Phoebe turned and smiled. “I love grooming the ponies. I love everything about ranch life.”
“Me too,” Logan called out, “but I sure would love to live in a restaurant. Waking up to the smell of biscuits. Having a smothered po’boy anytime I want.”
He did mean that; he’d be very happy to have a Hurley’s biscuit slathered in apple butter just a staircase away every morning and coffee break, but he’d said it for Clementine’s sake. He felt her looking at him, and her expression made it clear he’d surprised her. Because he’d been kind? She had to know how much he cared about her. Didn’t she?
Maybe it was better if she didn’t.
“It’s awesome,” Phoebe said. “Georgia, that’s Clementine’s sister, taught me how to make biscuits yesterday. She even gave me enough to bring in for my class today. Now almost everyone likes me.”
Logan paused in buffing the saddle. “I’m sure everyone liked you before that too. I mean, you’re very likeable.” He smiled at her, but the expression on Phoebe’s face suddenly had his own faltering.
“Emily Catwaller called me ‘foster kid’ today,” Phoebe said, her eyes on her sneakers. “‘Don’t let the foster kid touch you or you’ll turn into one,’ she said at recess today. Some kids stuck up for me, but some backed away. Whatever. I totally get it. Who’d want to be a foster kid?” She was still staring at her feet and clearly trying not to cry.
Logan shook his head. Why were there always mean kids? Why the hell couldn’t everyone just be ki
nd to one another?
Clementine gave Logan an uneasy glance, then stood up and walked over to the fence. “There are all kinds of families in this world,” she said, her expression tight. “I dealt with those kinds of taunts too when I was in foster care. It hurts.”
“Did you kick someone?” Phoebe asked. “I wanted to kick Emily.”
“I wanted to also,” Clementine said. “I didn’t, though, ’cause I’d get in trouble for that. And because striking back that way isn’t the answer—it’ll never make you feel better, even if it seems like some kind of justice at the time.”
“So what is the answer?” Phoebe asked, staring at Clementine.
Logan wasn’t sure if he should go inside to give them some privacy, but heck, he too wanted to know the answer. He pretended to be working hard on buffing the saddle, but his ears were glued to the conversation at the fence.
Clementine glanced at the pony, then back at Phoebe. “Well, when some kids were taunting me about being a foster kid, I thought to myself, well, I am. I am a foster kid. That’s just the way it is. And I could either get all upset or I could just accept the truth and figure out a way to make myself happy. I used to make lists titled Clementine Is and then wrote down all the things I thought I was. Foster kid was on the list but so was smart and determined and a fast runner and a good listener and a big reader and a nice person. It might sound weird to make a list about yourself, but it helped me really think about who I actually was. Foster kid was pretty far down the list. It was just one thing about me. Not everything.”

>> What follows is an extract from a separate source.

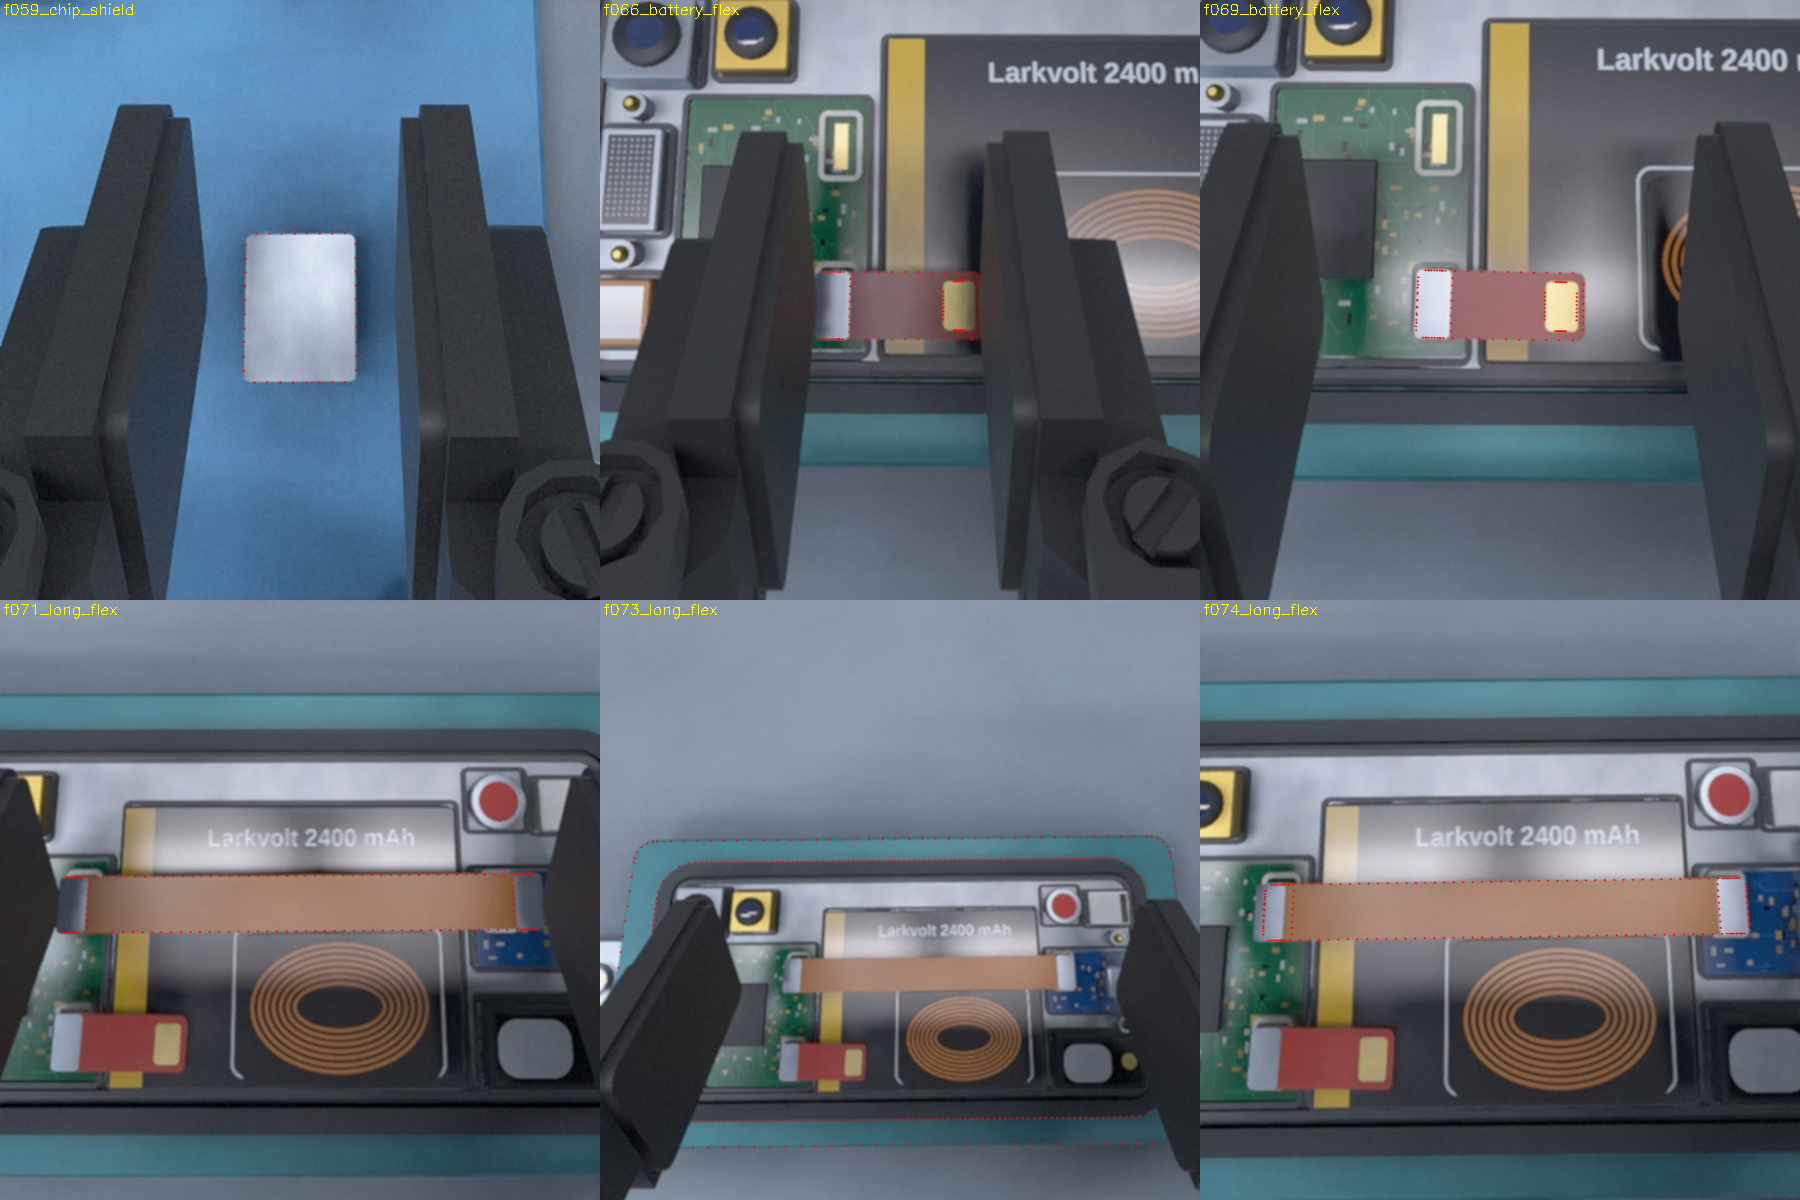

Logan had long paused with the buffing cloth. He stared at Clementine, vaguely noting the way the sunshine lit her dark hair and the side of her face. All she said seemed to flow right inside him, in his veins, in his bones.
Foster kid was pretty far down the list. It was just one thing about me. Not everything.
If he could make this cruddy truth about Parsons just one thing instead of everything, he’d be a hell of lot happier. But he couldn’t seem to.